Should private equity play a bigger role in New York State healthcare facilities? This is the question facing New York State legislators for the second year in a row.
Historically, investor-owned corporations have been essentially prohibited from owning and operating healthcare facilities in the state. Governor Cuomo’s proposed 2014-2015 budget and associated legislation would authorize a two-year private equity pilot program.
Under the Governor’s proposal, up to five for-profit corporations, subject to approval by the Public Health and Health Planning Council, would be able to participate in the pilot. Eligible corporations are ones affiliated with an academic medical center or teaching hospital, although the extent of required affiliation is to be determined by the Commissioner of Health. Publicly traded entities and private corporations with more than thirty-five stockholders would be prohibited from participating.

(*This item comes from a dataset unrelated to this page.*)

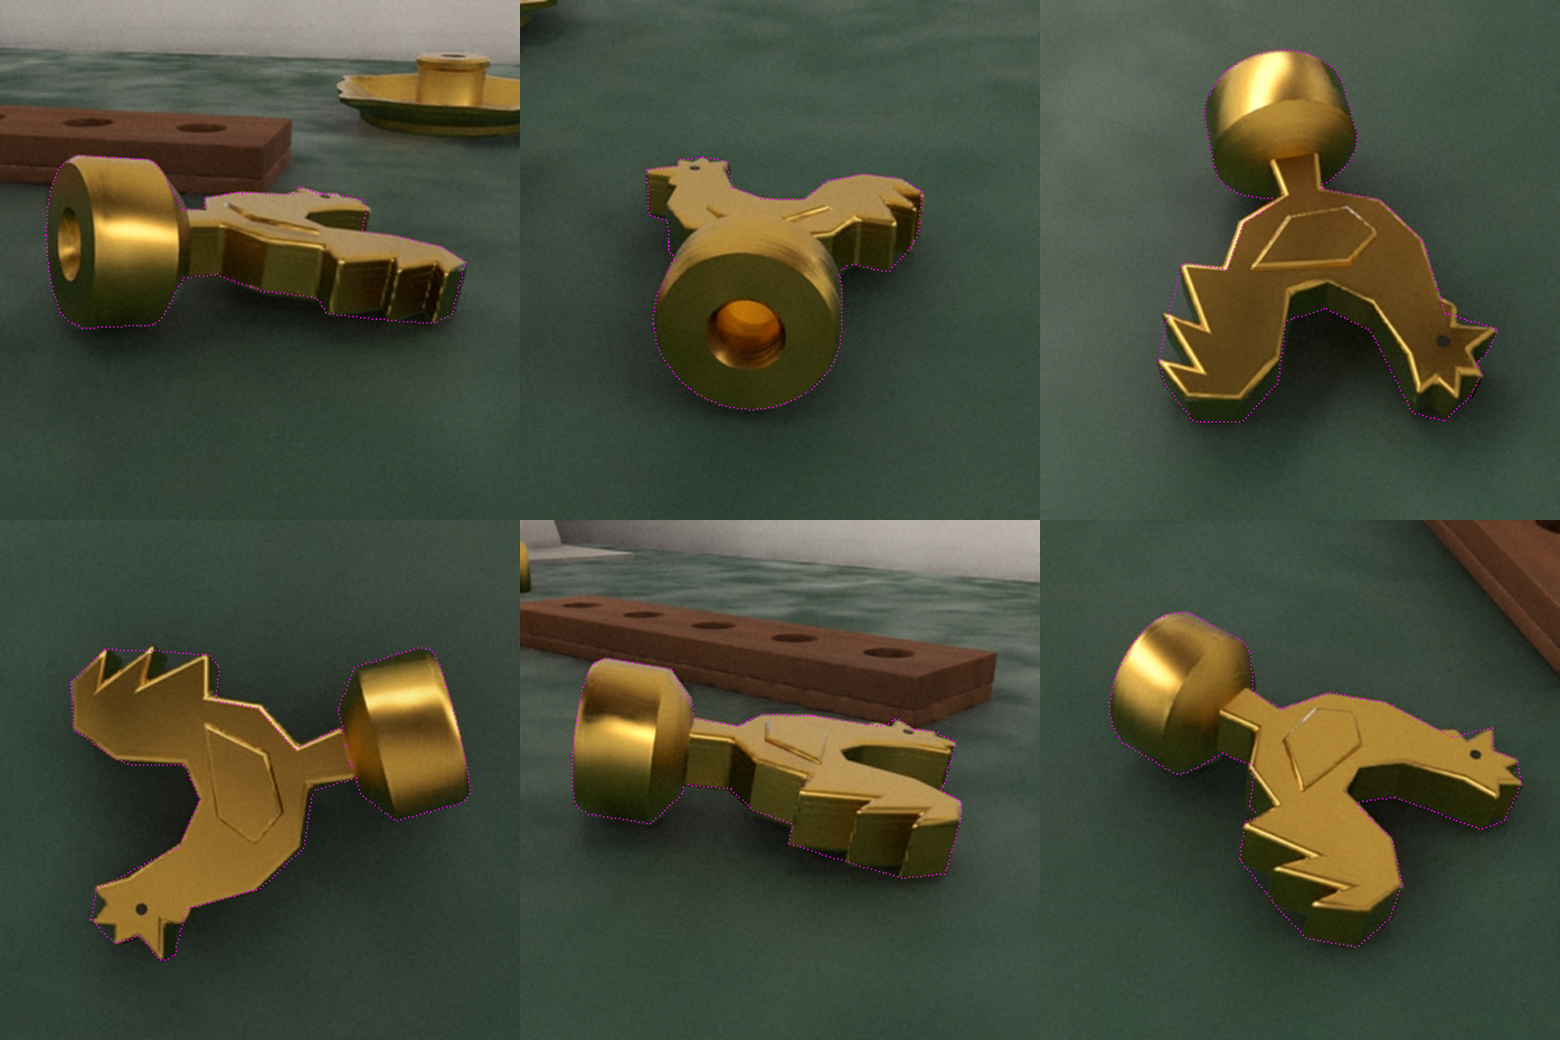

Ultimately, the pilot seeks to support a restructuring of healthcare delivery systems by allowing for increased capital investment in facilities. It is also a response to the troubling fiscal environment hospitals and other healthcare facilities are facing in New York: According to the Healthcare Association of New York State (HANYS), the average operating margin for New York hospitals is 0.89 percent. Since 2000, thirty-five hospitals have closed and the pace of closure is accelerating.

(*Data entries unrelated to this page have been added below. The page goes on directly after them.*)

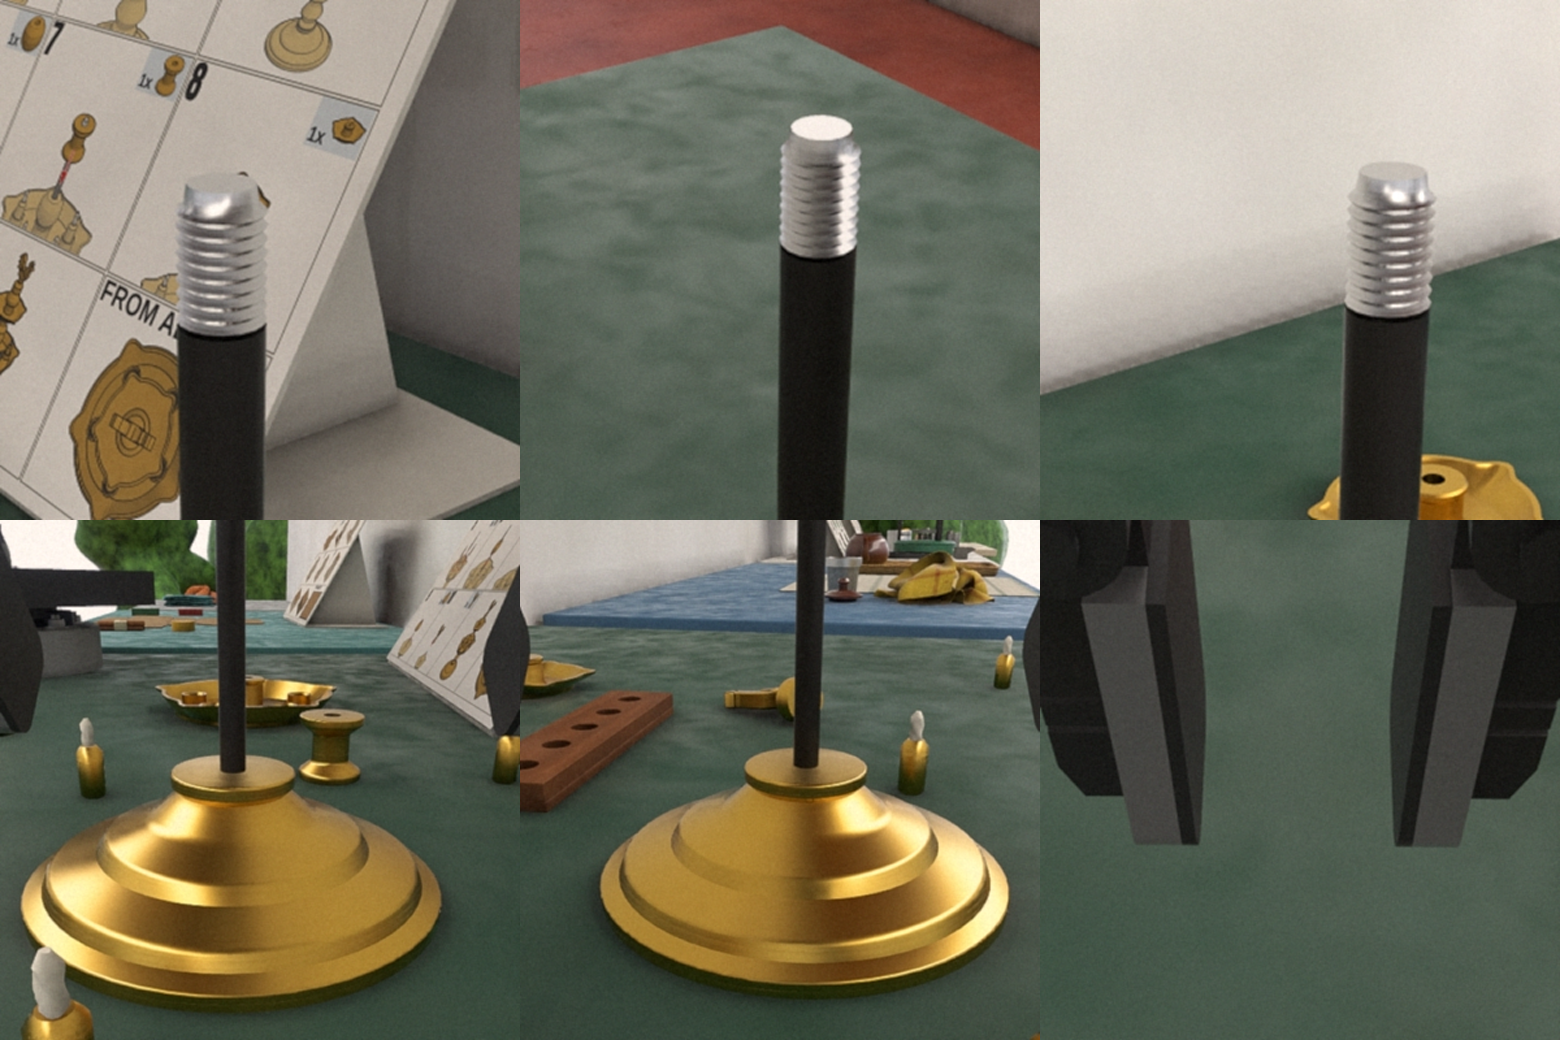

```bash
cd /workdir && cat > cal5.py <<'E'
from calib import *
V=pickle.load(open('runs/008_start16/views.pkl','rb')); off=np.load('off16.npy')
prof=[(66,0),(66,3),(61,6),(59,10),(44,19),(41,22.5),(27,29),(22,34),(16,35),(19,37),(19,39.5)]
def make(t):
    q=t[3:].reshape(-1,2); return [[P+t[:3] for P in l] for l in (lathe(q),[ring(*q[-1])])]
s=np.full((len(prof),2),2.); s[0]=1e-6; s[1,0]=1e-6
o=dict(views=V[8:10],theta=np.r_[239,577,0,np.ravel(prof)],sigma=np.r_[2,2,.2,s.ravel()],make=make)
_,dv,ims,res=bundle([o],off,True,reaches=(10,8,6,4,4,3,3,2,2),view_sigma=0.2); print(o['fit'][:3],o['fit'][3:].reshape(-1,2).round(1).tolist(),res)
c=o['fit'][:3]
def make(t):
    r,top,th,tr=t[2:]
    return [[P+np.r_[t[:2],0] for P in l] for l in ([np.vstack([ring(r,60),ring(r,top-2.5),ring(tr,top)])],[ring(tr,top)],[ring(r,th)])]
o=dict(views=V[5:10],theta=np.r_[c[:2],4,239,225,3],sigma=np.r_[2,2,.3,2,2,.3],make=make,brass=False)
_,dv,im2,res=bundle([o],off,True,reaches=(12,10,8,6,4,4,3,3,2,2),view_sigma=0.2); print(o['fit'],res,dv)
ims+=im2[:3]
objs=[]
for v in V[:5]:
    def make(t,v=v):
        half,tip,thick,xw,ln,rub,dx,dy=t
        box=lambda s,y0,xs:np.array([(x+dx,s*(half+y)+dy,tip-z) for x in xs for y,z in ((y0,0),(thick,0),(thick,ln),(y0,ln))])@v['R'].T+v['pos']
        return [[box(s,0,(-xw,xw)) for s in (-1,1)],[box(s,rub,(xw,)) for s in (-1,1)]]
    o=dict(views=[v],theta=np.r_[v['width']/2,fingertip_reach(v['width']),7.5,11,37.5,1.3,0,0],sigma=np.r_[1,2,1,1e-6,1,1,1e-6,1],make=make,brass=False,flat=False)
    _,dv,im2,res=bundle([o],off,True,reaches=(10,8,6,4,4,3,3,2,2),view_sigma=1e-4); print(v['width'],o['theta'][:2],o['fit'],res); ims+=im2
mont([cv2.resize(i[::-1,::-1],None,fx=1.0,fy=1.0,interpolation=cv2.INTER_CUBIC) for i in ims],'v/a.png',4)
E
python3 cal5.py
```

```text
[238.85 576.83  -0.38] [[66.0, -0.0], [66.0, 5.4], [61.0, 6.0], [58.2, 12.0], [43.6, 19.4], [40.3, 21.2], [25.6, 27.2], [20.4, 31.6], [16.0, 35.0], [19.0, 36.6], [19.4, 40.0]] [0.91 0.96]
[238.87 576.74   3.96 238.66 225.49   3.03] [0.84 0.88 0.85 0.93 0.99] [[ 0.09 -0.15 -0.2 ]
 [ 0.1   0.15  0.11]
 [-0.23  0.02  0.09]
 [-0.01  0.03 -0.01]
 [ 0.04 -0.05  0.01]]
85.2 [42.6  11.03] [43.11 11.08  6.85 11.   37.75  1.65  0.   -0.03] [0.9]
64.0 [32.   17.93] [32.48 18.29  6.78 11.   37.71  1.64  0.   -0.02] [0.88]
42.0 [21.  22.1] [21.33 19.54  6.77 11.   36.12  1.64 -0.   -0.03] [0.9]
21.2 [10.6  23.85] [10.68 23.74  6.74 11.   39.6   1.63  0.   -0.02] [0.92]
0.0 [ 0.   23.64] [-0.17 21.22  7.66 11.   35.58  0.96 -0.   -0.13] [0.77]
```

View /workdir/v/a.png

While it will not be the state’s first venture into expanded private ownership of healthcare facilities—an exception was granted, in recent years, to certain centers for dialysis services—authorization for the new pilot is far from guaranteed. A similar program appearing in the 2013-2014 budget legislation proposal was steadfastly rejected by some legislators, particularly in the Assembly, and dropped from the final budget plan. That pilot would have allowed for ownership of up to two hospitals by up to two for-profit corporations (private or publicly traded).

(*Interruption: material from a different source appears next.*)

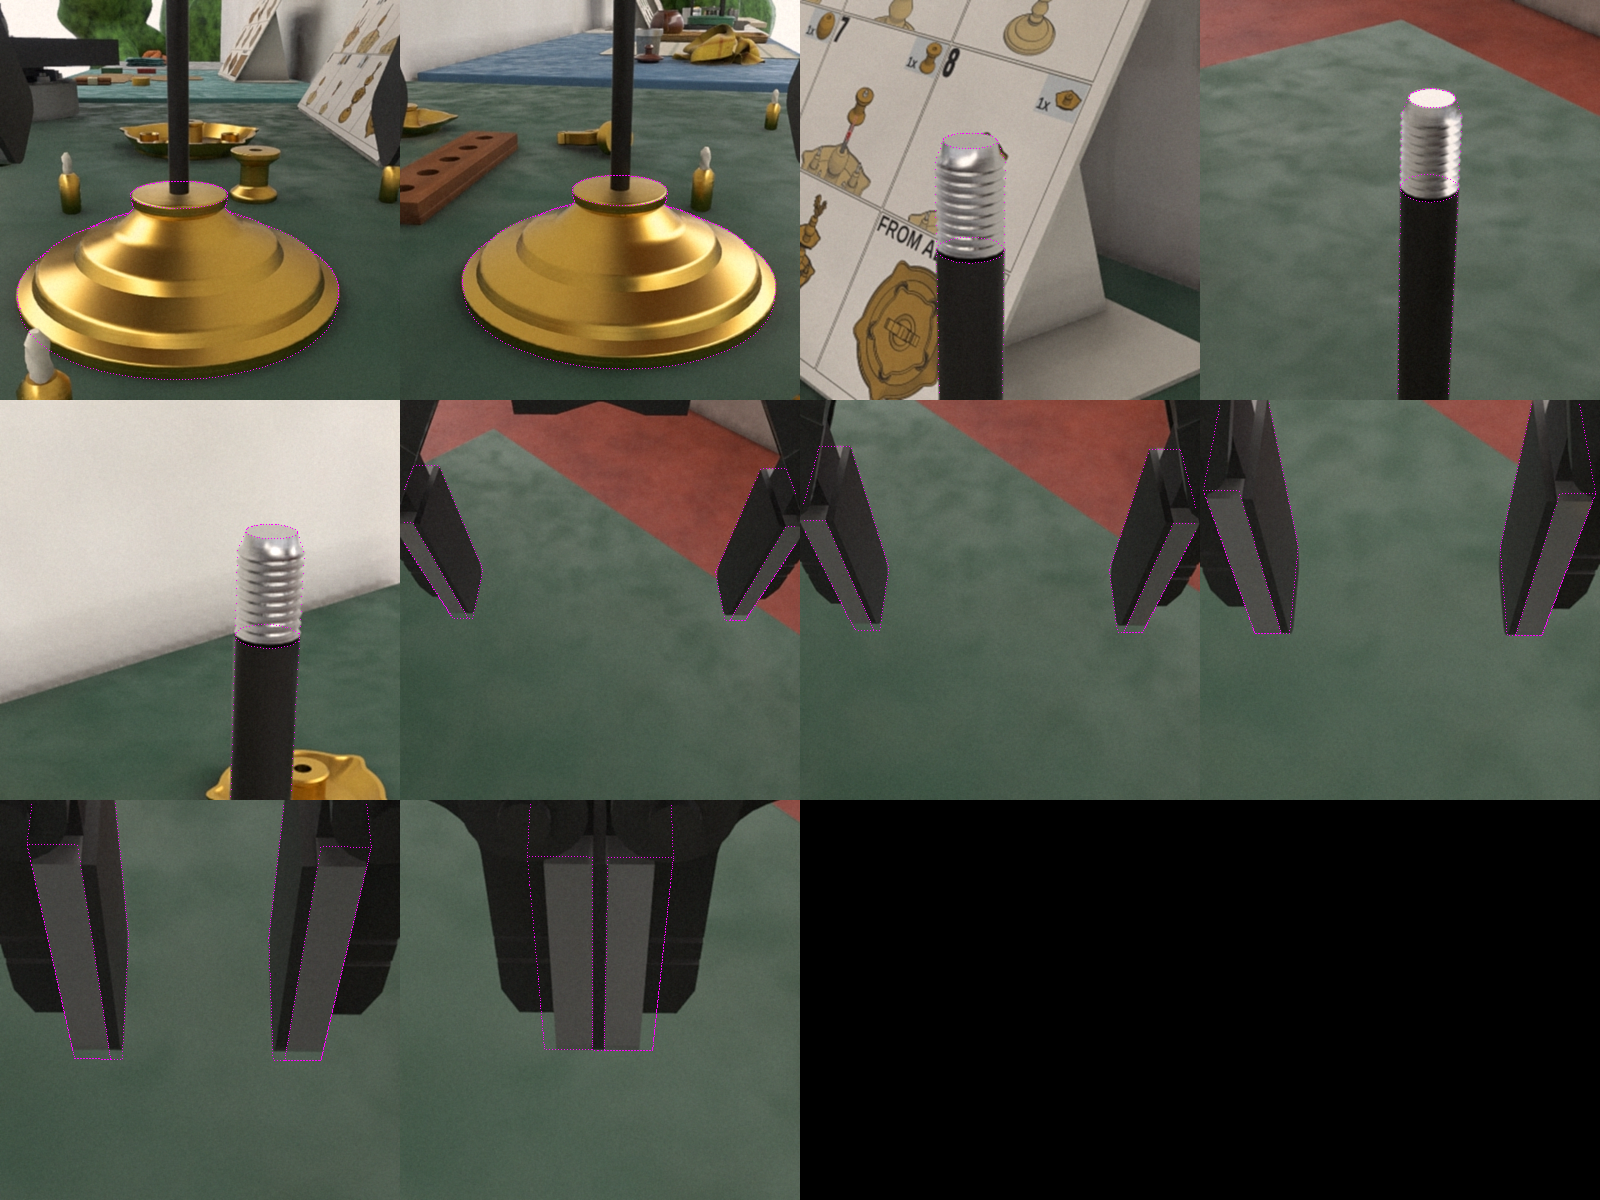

This year, the Senate has once again included a private equity pilot in its one-house budget bill. The Senate proposal moves beyond the Governor’s proposal and expands the number of corporations that may participate in the program from five to ten, as well as increasing the demonstration time frame from two-years to five-years. The Assembly has once again excised the pilot program from its version of the bill.
Is it possible that changes from last year’s legislative approach, such as the exclusion of publicly traded entities, will garner greater acceptance from New York lawmakers? Last year’s effort foundered after a prominent Manhattan Assemblyman opposed the program, aligning with the position taken by the New York nurses’ union on the prior pilot proposal. This new legislative proposal follows another year of continued problems for New York hospitals.
How will private equity firms react to this potential opportunity? This clearly is an opportunity for distressed situation healthcare investors to apply the lessons we have seen put into good effect in other states recently – redesign care systems, apply financial discipline, improve hospital performance metrics and start building toward value-based reimbursement incentives that healthcare reform embraces.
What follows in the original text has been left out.